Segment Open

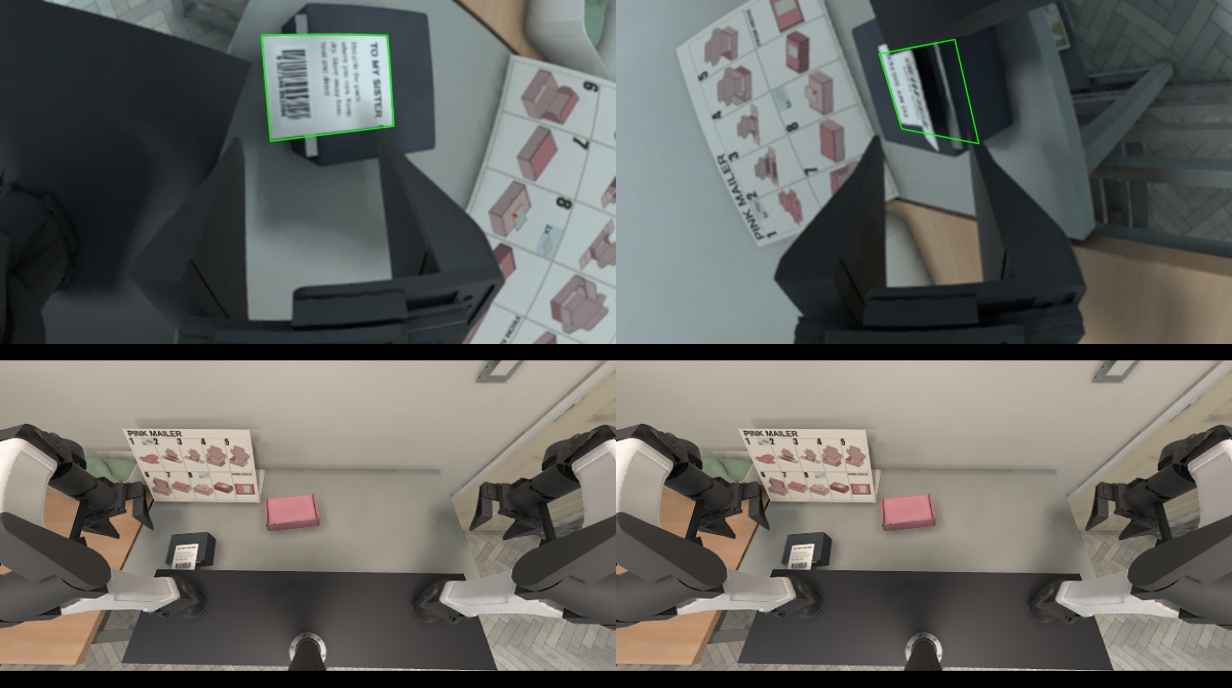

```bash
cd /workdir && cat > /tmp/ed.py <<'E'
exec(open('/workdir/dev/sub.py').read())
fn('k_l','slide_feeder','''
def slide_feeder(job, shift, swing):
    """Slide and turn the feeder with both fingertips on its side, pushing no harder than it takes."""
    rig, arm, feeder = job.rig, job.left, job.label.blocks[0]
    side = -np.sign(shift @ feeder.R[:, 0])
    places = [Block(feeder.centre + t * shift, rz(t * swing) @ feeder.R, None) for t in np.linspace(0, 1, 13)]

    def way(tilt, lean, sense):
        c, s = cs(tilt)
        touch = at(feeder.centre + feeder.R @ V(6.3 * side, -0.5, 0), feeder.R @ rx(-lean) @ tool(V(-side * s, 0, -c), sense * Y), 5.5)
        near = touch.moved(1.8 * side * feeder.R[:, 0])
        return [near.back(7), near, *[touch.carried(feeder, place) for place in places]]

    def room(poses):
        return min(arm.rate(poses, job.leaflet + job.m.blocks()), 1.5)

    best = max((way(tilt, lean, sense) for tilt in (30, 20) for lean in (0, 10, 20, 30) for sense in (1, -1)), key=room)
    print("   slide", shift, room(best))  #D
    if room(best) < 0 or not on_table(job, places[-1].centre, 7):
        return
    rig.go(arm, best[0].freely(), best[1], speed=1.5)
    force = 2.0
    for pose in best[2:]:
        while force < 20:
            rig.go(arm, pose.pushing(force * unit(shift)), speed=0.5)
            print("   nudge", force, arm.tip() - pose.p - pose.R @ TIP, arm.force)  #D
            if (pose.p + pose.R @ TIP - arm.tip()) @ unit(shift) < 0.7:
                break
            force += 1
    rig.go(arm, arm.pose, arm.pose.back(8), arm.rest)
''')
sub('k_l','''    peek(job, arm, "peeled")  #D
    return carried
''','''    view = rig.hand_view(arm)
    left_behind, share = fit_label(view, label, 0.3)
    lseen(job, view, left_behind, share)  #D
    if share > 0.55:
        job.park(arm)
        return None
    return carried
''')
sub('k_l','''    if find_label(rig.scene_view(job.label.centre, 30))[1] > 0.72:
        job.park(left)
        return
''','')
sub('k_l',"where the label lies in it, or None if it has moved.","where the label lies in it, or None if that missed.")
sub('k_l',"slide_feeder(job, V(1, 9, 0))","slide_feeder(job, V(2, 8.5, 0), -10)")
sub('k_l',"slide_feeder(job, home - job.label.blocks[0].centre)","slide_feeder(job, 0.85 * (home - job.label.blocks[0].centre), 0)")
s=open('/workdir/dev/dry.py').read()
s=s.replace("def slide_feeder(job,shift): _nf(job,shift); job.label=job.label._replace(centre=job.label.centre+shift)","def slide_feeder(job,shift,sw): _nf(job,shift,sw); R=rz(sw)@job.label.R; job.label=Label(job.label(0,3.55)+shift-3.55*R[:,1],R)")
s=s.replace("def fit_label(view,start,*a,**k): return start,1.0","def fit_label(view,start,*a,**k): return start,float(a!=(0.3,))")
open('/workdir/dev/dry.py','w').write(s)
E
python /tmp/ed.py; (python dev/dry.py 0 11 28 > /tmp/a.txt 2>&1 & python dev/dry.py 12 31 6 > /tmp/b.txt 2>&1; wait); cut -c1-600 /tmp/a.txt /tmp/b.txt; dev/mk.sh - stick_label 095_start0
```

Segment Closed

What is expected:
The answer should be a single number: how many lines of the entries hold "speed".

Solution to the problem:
2